Except where a judicial official otherwise directs, for parties and/or Counsel with matters before the Court, the appropriate means of communicating with the Court is:

  1. on the Court record (i.e. verbally in Court proceedings, or in writing through materials filed with the Court as provided by the Rules of the Court, and
  2. on notice (i.e. with a copy) to Counsel for/or the opposing party/parties.

The Court does not receive evidence or argument via unsolicited correspondence, or communications from parties, or others, in regard to any Ontario Superior Court proceeding or hearing other than on the Court record and on notice to counsel and parties unless specifically directed by the judicial official. The Court reserves the right not to respond to inappropriate communications made in person, by telephone, email, social media or in other written or digital form.
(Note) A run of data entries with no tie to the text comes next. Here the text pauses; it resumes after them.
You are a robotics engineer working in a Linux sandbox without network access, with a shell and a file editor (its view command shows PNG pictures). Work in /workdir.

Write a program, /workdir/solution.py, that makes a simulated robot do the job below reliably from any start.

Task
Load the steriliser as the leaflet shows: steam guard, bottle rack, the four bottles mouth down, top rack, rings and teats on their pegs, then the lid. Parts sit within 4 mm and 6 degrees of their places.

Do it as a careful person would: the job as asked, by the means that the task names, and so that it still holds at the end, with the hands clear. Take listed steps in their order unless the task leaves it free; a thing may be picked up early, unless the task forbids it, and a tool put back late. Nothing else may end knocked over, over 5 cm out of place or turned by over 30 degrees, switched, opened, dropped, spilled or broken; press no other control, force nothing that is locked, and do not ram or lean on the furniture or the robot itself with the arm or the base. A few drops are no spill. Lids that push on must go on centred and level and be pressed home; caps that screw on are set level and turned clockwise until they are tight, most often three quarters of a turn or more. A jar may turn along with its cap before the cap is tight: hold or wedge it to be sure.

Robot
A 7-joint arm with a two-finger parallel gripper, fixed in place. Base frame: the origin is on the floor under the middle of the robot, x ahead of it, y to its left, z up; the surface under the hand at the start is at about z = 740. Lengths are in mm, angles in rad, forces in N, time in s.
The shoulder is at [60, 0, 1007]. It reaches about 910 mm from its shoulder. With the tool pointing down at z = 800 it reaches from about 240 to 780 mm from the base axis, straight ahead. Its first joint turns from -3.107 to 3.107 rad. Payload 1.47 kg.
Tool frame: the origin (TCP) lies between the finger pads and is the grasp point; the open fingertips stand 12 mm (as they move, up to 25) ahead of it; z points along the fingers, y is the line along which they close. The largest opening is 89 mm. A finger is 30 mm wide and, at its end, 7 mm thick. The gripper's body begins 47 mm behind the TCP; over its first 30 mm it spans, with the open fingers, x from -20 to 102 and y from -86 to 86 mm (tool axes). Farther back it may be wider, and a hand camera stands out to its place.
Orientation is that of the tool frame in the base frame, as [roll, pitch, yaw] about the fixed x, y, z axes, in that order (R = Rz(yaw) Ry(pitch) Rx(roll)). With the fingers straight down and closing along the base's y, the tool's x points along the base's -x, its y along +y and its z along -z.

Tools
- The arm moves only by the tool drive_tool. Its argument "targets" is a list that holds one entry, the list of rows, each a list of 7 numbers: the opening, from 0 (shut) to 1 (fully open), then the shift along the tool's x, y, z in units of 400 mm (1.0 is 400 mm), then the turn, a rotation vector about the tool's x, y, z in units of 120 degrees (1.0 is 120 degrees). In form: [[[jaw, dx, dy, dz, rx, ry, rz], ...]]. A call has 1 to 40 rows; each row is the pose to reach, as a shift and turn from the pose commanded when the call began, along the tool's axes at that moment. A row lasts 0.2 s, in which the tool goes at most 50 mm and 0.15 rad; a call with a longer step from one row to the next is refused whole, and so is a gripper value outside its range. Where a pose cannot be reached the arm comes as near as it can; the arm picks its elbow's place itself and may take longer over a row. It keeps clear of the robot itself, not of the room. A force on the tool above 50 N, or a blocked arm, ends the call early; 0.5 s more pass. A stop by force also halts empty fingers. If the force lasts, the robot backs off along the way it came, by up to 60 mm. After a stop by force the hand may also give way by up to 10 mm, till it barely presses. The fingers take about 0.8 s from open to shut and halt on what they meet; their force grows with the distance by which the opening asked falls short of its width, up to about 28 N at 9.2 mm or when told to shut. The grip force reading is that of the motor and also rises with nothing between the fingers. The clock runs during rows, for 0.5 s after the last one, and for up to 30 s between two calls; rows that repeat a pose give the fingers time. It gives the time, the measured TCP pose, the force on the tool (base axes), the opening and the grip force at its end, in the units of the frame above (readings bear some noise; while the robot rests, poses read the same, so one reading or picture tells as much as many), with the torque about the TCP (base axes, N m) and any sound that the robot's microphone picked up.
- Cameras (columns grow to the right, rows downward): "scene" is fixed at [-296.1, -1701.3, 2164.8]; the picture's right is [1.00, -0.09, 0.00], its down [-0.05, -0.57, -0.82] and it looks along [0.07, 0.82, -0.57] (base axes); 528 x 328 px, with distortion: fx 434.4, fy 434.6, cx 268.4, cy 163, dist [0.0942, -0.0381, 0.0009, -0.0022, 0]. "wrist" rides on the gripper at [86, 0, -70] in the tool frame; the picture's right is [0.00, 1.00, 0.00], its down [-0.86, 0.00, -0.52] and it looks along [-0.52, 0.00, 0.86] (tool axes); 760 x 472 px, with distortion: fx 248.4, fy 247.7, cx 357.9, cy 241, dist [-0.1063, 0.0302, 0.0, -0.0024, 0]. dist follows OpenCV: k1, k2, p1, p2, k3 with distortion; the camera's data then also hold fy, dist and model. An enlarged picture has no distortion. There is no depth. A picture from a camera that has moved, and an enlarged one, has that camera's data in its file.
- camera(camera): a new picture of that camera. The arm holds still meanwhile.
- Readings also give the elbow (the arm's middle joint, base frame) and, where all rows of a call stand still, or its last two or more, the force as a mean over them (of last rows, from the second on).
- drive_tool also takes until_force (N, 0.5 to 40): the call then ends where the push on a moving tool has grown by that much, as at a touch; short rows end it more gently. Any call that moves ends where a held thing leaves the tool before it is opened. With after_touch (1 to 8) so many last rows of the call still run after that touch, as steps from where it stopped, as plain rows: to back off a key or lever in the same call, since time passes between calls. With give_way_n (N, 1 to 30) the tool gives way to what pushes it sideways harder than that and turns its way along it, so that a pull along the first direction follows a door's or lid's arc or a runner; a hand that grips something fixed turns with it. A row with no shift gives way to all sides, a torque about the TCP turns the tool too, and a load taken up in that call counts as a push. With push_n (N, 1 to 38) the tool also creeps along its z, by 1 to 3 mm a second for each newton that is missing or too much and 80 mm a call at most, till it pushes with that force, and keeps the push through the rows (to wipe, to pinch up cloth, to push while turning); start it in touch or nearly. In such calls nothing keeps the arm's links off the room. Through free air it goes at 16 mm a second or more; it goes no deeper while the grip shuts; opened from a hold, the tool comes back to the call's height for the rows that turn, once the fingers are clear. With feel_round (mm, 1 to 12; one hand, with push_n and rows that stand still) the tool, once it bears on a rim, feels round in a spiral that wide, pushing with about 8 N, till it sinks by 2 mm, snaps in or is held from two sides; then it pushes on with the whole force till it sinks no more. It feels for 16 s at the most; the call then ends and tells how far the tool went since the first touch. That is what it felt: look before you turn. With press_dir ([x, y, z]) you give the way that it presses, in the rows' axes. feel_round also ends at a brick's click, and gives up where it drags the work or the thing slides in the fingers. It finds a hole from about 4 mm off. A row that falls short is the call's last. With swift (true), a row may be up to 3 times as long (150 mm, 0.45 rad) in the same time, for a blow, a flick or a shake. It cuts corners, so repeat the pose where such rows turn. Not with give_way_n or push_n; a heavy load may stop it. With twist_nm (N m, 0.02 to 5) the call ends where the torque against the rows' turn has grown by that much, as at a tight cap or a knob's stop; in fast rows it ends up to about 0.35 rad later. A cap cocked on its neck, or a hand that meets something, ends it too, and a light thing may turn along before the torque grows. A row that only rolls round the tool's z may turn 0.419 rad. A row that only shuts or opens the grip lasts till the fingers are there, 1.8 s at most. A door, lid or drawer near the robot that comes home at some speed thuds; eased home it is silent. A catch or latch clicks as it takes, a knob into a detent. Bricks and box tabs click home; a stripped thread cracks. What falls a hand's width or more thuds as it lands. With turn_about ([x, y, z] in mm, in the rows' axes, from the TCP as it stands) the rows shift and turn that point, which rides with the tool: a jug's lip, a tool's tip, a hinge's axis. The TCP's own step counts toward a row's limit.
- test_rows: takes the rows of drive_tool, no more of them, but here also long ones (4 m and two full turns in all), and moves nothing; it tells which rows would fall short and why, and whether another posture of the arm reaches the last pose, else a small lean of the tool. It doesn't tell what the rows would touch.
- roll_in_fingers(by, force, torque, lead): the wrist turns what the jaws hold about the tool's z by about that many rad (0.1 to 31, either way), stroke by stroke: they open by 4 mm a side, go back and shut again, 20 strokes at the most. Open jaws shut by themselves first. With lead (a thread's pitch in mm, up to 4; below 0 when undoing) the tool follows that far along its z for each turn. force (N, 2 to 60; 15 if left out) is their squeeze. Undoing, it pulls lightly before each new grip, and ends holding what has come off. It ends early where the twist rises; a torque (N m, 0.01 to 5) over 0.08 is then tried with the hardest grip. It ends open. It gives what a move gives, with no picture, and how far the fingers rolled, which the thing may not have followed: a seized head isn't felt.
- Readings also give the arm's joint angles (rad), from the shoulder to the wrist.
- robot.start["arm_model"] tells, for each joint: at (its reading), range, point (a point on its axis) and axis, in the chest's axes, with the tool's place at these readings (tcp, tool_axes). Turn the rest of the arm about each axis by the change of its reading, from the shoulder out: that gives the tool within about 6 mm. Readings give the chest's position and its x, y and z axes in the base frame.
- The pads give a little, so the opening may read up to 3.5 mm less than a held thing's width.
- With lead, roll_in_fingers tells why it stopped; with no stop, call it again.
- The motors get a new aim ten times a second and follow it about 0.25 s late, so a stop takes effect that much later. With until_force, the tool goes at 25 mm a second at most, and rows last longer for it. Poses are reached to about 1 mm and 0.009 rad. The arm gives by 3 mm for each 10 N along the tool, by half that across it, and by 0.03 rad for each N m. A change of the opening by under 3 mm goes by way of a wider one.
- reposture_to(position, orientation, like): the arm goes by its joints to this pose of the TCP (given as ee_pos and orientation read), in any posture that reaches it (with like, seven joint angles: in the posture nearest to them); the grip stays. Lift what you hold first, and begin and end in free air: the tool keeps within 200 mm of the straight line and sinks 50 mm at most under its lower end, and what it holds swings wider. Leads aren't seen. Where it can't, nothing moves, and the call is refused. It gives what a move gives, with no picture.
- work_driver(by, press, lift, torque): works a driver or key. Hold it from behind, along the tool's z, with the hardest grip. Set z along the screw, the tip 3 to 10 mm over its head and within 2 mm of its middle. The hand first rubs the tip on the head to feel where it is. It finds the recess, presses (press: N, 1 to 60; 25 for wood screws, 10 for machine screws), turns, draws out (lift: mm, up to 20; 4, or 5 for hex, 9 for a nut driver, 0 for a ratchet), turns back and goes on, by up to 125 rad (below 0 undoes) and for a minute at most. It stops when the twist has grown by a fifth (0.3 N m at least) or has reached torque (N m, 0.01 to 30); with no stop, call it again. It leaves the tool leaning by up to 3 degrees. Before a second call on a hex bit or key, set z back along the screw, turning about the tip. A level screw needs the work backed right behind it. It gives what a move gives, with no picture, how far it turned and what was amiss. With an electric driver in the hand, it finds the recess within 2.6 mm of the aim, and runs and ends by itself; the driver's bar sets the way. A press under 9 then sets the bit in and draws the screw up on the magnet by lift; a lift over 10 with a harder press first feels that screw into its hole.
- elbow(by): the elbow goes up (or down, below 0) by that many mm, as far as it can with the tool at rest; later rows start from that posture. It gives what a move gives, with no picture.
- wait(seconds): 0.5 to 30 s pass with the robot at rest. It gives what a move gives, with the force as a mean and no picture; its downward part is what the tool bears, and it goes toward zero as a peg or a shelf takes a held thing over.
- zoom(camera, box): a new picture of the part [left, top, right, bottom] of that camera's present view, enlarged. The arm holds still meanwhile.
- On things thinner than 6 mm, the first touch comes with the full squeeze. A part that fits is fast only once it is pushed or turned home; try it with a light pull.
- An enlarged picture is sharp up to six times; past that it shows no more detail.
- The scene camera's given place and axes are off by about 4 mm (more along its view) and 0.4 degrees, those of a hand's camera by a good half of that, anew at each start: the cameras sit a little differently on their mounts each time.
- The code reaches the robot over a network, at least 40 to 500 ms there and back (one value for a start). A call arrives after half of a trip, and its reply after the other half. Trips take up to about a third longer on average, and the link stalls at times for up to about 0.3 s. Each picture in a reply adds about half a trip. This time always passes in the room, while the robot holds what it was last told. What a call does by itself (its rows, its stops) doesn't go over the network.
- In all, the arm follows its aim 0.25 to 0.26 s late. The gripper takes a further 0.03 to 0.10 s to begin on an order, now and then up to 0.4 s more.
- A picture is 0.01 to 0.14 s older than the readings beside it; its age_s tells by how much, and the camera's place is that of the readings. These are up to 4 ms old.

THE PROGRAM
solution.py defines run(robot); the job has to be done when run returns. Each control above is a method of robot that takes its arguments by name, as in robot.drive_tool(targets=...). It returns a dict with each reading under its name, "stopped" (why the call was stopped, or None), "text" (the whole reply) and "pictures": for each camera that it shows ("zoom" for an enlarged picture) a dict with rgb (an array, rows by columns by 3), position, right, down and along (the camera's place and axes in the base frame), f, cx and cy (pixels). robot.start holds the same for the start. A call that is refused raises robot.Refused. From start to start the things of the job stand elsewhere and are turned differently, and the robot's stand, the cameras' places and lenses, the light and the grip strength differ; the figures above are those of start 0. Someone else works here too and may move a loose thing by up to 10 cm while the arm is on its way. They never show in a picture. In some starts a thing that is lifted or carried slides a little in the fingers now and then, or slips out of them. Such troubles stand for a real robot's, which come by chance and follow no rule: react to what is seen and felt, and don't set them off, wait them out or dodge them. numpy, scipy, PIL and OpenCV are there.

Inappropriate communications include those that:

  • contain evidence that ought to be put to the Court under oath orally in a Court proceeding or a sworn affidavit;
  • contain argument in a proceeding, that ought to be put to the Court in oral argument or in the form of a written, filed brief of argument;
  • seek legal advice;
  • seek comment from the Court in respect of the merits of any decision made by an individual Judge, Associate Judge or Deputy Judge;
  • complain about the conduct of Counsel for/or the party/parties opposite;
  • are not on notice, or copied, to Counsel for/or the party/parties opposite; and/or
  • contain rude or abusive language.